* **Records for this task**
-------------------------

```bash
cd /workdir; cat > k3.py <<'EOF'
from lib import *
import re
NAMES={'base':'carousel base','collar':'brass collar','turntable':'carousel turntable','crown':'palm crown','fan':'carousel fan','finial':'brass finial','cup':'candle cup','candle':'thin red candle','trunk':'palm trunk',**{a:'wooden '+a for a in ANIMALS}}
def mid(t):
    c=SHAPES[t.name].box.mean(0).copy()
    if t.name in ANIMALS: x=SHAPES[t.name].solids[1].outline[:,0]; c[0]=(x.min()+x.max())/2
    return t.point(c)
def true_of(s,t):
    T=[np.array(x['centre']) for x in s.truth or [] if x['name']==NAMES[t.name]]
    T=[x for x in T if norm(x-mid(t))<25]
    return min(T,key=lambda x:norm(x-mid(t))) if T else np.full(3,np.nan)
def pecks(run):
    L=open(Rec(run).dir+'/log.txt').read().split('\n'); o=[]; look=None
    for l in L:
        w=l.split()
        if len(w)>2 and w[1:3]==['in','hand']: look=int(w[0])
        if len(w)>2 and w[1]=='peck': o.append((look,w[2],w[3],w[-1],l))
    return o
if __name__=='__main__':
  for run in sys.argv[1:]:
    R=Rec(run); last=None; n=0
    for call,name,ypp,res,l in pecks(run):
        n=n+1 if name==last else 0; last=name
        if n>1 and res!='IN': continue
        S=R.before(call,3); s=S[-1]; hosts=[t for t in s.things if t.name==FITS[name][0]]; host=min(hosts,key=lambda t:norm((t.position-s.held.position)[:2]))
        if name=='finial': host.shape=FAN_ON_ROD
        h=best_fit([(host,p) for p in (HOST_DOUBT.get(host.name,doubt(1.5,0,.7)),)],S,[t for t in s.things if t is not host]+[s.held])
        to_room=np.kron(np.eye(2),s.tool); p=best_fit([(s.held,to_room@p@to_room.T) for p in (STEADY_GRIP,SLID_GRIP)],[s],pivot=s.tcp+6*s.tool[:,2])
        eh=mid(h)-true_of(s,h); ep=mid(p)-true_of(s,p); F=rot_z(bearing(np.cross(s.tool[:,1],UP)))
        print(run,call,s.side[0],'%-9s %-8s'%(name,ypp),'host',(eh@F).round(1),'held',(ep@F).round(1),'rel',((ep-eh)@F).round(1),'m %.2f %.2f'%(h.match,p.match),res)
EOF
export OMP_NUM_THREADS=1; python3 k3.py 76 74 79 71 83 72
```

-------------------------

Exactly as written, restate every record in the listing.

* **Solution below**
```bash
cd /workdir; cat > k3.py <<'EOF'
from lib import *
import re
NAMES={'base':'carousel base','collar':'brass collar','turntable':'carousel turntable','crown':'palm crown','fan':'carousel fan','finial':'brass finial','cup':'candle cup','candle':'thin red candle','trunk':'palm trunk',**{a:'wooden '+a for a in ANIMALS}}
def mid(t):
    c=SHAPES[t.name].box.mean(0).copy()
    if t.name in ANIMALS: x=SHAPES[t.name].solids[1].outline[:,0]; c[0]=(x.min()+x.max())/2
    return t.point(c)
def true_of(s,t):
    T=[np.array(x['centre']) for x in s.truth or [] if x['name']==NAMES[t.name]]
    T=[x for x in T if norm(x-mid(t))<25]
    return min(T,key=lambda x:norm(x-mid(t))) if T else np.full(3,np.nan)
def pecks(run):
    L=open(Rec(run).dir+'/log.txt').read().split('\n'); o=[]; look=None
    for l in L:
        w=l.split()
        if len(w)>2 and w[1:3]==['in','hand']: look=int(w[0])
        if len(w)>2 and w[1]=='peck': o.append((look,w[2],w[3],w[-1],l))
    return o
if __name__=='__main__':
  for run in sys.argv[1:]:
    R=Rec(run); last=None; n=0
    for call,name,ypp,res,l in pecks(run):
        n=n+1 if name==last else 0; last=name
        if n>1 and res!='IN': continue
        S=R.before(call,3); s=S[-1]; hosts=[t for t in s.things if t.name==FITS[name][0]]; host=min(hosts,key=lambda t:norm((t.position-s.held.position)[:2]))
        if name=='finial': host.shape=FAN_ON_ROD
        h=best_fit([(host,p) for p in (HOST_DOUBT.get(host.name,doubt(1.5,0,.7)),)],S,[t for t in s.things if t is not host]+[s.held])
        to_room=np.kron(np.eye(2),s.tool); p=best_fit([(s.held,to_room@p@to_room.T) for p in (STEADY_GRIP,SLID_GRIP)],[s],pivot=s.tcp+6*s.tool[:,2])
        eh=mid(h)-true_of(s,h); ep=mid(p)-true_of(s,p); F=rot_z(bearing(np.cross(s.tool[:,1],UP)))
        print(run,call,s.side[0],'%-9s %-8s'%(name,ypp),'host',(eh@F).round(1),'held',(ep@F).round(1),'rel',((ep-eh)@F).round(1),'m %.2f %.2f'%(h.match,p.match),res)
EOF
export OMP_NUM_THREADS=1; python3 k3.py 76 74 79 71 83 72
```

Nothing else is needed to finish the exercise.